In September, the group held a rally to support Palestinian self-determination. In late February, for Palestine Awareness Week, it erected a replica of what it called the "apartheid wall" — the security wall erected by the Israeli government to separate Israel from the West Bank.
And this spring, it heard about Palestinian clubs at Harvard, Yale, and Tufts universities having demonstrated by posting mock eviction notices on students' dorm rooms to raise awareness about the plight of Palestinians living in the occupied territories outside Israel. Group leaders decided to copy the idea.
So they whipped up the fliers, which looked liked eviction notices but also had some explanatory text. They read: "The Israeli Committee Against House Demolitions reports about 25,000 homes have been destroyed by Israeli military forces since the Occupation of Palestine began in 1967." They quoted Sarah Leah Whitson, Middle East director of Human Rights Watch: "The Israeli government is depriving Palestinians of the right to live in their own homes."
The fliers also included a reference to Rachel Corrie, a 23-year-old American activist who was killed in 2003 while she acted as a "human shield" and stood in the way of a bulldozer that was demolishing a Palestinian home in the Gaza Strip. The Israeli government has insisted her death was an accident, that the driver of the bulldozer could not see her. The eviction notice described Corrie's death but not Israel's explanation of it.

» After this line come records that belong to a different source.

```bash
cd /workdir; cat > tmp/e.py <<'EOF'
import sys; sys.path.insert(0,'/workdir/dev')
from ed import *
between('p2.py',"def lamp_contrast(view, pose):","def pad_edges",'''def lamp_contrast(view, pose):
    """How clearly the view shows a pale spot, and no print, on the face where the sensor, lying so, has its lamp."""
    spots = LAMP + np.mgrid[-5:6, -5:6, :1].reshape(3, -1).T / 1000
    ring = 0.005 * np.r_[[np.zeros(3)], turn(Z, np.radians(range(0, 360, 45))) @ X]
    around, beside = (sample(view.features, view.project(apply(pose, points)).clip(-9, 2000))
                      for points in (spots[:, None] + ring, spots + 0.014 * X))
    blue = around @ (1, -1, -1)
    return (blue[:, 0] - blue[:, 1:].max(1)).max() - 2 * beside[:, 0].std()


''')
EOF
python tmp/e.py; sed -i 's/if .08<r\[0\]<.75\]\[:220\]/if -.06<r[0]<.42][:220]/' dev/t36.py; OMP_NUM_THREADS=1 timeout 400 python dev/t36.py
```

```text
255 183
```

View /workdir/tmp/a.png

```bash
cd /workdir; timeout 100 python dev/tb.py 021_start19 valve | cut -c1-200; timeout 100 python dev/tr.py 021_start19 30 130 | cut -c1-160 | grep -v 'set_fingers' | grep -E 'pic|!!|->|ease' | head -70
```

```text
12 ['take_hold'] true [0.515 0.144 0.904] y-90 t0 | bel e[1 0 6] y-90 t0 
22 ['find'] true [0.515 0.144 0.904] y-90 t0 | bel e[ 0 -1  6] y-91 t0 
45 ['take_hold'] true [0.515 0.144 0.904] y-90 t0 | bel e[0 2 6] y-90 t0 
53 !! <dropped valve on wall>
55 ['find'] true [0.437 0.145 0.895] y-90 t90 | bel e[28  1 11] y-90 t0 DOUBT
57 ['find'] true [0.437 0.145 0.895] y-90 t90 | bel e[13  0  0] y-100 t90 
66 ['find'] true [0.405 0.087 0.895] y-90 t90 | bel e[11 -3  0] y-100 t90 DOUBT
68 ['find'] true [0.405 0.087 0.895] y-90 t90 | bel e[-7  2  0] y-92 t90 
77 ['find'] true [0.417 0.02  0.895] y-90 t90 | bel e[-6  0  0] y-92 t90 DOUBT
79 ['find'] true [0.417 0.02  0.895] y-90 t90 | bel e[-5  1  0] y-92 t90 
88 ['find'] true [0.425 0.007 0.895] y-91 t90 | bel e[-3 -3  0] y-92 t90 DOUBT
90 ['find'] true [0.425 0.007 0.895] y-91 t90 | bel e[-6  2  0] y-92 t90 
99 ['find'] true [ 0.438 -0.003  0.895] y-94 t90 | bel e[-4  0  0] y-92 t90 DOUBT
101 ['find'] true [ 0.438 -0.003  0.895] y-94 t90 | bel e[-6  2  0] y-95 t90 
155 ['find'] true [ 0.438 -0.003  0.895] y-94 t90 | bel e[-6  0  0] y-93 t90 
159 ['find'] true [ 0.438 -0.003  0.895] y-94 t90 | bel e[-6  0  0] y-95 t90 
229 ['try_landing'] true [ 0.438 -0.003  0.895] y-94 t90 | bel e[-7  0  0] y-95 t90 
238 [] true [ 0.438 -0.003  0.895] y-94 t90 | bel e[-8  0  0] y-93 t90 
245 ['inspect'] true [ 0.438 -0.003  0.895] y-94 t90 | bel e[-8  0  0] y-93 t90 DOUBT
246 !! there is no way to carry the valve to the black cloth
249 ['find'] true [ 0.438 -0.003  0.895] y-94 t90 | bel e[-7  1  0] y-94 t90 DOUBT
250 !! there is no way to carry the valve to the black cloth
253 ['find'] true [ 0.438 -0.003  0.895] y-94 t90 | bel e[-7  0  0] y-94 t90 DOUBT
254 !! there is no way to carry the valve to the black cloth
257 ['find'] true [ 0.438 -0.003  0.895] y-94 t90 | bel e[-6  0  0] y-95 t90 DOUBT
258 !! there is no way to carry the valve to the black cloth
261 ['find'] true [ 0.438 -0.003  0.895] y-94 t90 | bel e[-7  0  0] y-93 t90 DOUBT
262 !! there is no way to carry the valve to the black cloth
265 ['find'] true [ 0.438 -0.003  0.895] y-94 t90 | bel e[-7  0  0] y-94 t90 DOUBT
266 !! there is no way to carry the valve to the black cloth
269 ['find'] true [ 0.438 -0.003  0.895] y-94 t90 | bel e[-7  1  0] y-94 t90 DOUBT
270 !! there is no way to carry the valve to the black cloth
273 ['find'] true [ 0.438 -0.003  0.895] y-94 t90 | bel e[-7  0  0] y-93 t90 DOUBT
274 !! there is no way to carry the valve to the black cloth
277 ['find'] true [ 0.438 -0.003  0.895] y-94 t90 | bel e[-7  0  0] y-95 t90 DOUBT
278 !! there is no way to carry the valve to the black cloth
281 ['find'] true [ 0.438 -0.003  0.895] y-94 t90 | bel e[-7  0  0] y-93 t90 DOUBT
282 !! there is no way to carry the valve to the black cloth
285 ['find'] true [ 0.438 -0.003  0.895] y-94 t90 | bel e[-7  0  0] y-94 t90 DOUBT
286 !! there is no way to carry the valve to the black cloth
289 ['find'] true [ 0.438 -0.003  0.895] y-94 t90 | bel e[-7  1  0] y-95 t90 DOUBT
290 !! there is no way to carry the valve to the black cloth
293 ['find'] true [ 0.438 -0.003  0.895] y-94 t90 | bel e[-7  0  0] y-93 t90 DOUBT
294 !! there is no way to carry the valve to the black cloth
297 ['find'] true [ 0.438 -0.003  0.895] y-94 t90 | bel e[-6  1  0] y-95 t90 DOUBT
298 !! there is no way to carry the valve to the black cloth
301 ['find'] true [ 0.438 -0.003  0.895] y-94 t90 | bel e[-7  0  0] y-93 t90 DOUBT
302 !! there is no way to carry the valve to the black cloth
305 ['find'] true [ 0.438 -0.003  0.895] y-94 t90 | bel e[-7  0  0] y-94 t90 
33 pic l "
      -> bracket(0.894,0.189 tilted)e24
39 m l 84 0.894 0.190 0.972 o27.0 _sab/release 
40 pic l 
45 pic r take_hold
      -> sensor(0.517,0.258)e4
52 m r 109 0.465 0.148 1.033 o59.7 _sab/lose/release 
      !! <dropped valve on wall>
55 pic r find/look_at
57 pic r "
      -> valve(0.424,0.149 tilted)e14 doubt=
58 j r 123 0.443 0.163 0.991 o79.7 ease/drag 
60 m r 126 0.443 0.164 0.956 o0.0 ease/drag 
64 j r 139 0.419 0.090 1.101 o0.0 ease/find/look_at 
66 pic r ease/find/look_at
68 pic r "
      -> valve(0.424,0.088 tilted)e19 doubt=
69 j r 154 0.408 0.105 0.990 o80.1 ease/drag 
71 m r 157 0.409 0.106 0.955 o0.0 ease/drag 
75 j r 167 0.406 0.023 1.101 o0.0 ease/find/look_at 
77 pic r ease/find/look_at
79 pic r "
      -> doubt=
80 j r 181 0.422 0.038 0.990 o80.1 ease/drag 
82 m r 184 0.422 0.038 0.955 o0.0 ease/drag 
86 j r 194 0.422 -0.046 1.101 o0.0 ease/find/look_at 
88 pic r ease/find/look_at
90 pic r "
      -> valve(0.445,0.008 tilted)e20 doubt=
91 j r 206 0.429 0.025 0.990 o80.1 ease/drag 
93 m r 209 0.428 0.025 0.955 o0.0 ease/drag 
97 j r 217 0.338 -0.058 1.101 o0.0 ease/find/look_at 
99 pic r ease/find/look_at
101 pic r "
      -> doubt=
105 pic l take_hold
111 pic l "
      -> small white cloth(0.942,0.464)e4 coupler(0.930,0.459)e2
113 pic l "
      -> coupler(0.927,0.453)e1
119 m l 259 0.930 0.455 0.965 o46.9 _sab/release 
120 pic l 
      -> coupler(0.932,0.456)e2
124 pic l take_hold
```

The students had Artie Jamison, associate director for residential life at FAU, approve the fliers. (Jamison confirmed that she approved them but would not comment further for this article.) And on March 30, they walked up and down the halls of three dorms, spending about three hours posting 200 eviction notices on doors — randomly, they insist.
That evening, Rayna Exelbierd returned from a campus Shabbat service to find the eviction notice on her dorm-room door. A friend ripped it down. Exelbierd scanned the hallway. She didn't see any other fliers on neighboring doors. "I felt targeted," she says.
For Exelbierd, the far-off conflict in the Middle East is deeply personal. The 20-year-old has attended pro-Israel summer camps most of her life. She has visited Israel four times. After graduating high school, she spent a "gap year" there on a program run by the Zionist youth group Young Judaea. She returned again this December on a trip run by the right-leaning Zionist Organization of America. This was no tourist jaunt. Exelbierd says she dated a general in the Israeli Defense Forces. She met Jewish settlers who were evicted from homes they built in Palestinian territories "for reasons of peace and security," Exelbierd says. The Israeli government and the Obama administration have criticized settlers for thwarting the peace process, yet Exelbierd considers them heroes.